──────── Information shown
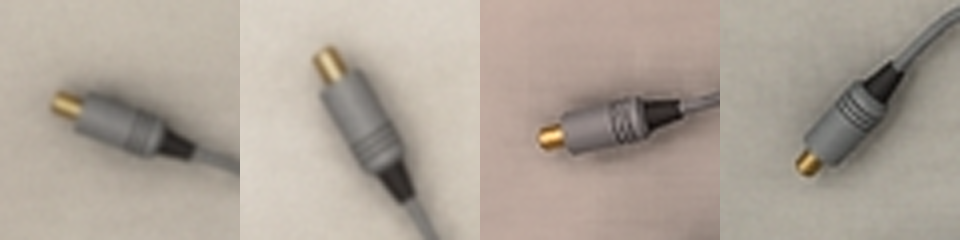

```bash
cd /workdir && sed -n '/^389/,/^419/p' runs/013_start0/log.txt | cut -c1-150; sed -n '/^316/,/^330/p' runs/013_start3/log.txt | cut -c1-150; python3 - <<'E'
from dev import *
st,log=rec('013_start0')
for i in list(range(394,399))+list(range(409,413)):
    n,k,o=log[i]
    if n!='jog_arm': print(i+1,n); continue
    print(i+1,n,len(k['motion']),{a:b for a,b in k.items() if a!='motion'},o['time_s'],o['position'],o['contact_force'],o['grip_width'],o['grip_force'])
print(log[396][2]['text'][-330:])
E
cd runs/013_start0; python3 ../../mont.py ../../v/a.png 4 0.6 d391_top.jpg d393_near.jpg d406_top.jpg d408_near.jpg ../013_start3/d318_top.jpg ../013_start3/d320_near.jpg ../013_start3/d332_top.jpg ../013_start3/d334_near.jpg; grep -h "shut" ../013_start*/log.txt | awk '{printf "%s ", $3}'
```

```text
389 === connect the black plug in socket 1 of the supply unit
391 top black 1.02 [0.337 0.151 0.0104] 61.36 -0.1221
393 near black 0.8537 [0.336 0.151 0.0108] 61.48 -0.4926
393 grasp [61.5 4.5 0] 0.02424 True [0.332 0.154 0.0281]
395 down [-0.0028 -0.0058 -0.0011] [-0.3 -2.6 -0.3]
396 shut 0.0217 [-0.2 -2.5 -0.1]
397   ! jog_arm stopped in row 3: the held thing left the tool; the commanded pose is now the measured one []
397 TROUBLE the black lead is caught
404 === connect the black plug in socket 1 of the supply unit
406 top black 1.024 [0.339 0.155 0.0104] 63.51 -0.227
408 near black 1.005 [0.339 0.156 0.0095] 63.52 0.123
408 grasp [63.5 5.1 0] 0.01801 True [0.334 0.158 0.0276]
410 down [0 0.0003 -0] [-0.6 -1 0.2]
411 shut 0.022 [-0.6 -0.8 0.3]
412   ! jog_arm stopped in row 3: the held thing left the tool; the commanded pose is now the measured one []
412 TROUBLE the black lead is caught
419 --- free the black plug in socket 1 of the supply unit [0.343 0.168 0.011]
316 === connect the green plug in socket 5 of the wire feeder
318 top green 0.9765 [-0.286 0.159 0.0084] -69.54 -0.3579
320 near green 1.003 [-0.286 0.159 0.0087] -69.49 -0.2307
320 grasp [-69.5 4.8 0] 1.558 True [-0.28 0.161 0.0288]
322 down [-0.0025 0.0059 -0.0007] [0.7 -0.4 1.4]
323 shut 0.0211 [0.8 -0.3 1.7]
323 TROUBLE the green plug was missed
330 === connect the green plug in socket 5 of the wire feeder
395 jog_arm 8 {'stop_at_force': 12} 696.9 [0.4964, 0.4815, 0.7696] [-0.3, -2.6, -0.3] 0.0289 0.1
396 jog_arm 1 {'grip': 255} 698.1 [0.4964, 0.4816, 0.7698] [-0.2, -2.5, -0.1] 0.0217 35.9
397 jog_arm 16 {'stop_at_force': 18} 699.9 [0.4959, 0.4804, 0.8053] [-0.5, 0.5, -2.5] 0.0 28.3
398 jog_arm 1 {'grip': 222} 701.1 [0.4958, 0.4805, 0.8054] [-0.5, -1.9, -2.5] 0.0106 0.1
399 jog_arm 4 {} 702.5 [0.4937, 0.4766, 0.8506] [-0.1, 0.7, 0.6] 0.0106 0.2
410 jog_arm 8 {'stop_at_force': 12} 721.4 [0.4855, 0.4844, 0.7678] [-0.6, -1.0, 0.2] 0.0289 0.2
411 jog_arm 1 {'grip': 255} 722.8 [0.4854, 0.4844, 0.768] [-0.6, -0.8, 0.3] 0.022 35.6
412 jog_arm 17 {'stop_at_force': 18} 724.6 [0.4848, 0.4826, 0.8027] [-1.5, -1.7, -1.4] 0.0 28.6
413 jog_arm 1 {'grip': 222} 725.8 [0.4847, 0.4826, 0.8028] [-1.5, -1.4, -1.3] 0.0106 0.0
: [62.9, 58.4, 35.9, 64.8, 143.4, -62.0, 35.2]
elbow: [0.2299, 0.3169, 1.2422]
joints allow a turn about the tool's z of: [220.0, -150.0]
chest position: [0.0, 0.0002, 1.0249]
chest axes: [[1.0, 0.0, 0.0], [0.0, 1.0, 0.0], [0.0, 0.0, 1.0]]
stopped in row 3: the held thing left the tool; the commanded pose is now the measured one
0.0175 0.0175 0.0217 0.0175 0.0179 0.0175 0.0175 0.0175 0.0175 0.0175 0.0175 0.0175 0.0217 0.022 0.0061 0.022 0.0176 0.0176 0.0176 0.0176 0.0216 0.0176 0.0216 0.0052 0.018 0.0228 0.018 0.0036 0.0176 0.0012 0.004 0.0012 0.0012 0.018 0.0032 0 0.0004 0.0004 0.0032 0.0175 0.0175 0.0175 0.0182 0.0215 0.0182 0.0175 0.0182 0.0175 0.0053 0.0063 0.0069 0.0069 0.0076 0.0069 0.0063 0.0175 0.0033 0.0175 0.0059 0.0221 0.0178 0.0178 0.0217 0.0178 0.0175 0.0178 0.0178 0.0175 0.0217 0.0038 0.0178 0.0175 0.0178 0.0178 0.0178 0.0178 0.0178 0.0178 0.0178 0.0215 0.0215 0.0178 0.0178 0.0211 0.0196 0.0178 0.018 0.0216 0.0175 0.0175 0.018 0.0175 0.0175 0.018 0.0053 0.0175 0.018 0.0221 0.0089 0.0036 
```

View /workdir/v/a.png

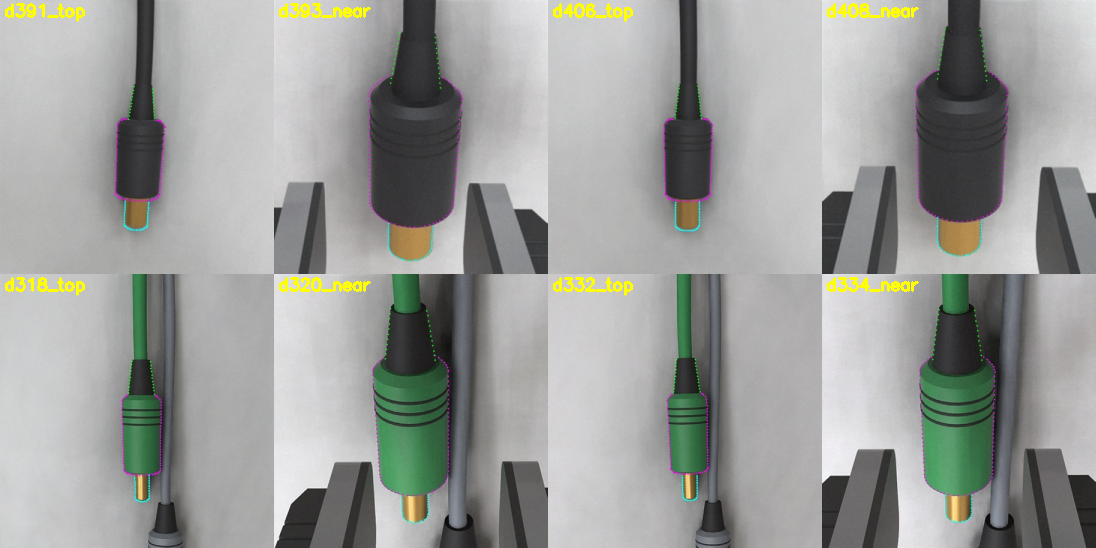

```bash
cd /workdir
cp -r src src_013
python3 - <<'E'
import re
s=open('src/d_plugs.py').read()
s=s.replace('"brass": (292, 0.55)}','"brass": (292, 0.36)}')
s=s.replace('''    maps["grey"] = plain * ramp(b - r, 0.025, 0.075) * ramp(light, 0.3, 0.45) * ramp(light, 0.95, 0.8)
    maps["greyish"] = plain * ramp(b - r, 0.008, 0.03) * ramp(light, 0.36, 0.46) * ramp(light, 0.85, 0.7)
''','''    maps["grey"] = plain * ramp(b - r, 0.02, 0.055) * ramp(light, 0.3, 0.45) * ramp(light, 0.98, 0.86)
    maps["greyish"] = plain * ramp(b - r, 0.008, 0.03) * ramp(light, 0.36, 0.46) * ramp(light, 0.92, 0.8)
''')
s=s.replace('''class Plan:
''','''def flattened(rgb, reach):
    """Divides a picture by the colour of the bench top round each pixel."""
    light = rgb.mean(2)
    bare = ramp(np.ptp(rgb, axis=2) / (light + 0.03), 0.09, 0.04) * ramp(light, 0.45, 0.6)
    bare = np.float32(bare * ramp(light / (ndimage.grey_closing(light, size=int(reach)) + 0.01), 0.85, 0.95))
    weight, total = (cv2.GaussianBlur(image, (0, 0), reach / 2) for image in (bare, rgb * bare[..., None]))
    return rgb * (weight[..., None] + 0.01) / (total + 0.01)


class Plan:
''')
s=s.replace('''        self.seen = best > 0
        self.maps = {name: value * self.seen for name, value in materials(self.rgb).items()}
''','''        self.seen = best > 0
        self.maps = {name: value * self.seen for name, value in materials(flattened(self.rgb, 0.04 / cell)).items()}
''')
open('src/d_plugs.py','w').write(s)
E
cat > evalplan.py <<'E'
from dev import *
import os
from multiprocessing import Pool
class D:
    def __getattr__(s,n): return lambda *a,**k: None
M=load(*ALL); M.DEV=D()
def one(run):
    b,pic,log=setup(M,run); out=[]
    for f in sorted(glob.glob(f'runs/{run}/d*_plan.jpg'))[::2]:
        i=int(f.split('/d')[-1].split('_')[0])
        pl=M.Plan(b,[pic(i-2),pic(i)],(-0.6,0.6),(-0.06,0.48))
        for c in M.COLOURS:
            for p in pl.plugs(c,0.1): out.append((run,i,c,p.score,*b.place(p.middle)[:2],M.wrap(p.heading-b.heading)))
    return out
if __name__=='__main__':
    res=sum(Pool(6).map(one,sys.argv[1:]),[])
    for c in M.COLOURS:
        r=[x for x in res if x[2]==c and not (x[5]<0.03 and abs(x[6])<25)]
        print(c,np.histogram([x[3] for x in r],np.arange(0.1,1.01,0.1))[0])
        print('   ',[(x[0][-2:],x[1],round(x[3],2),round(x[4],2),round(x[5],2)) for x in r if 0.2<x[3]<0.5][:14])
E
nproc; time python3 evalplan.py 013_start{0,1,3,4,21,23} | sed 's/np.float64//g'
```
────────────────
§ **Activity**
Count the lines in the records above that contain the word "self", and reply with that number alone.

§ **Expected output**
4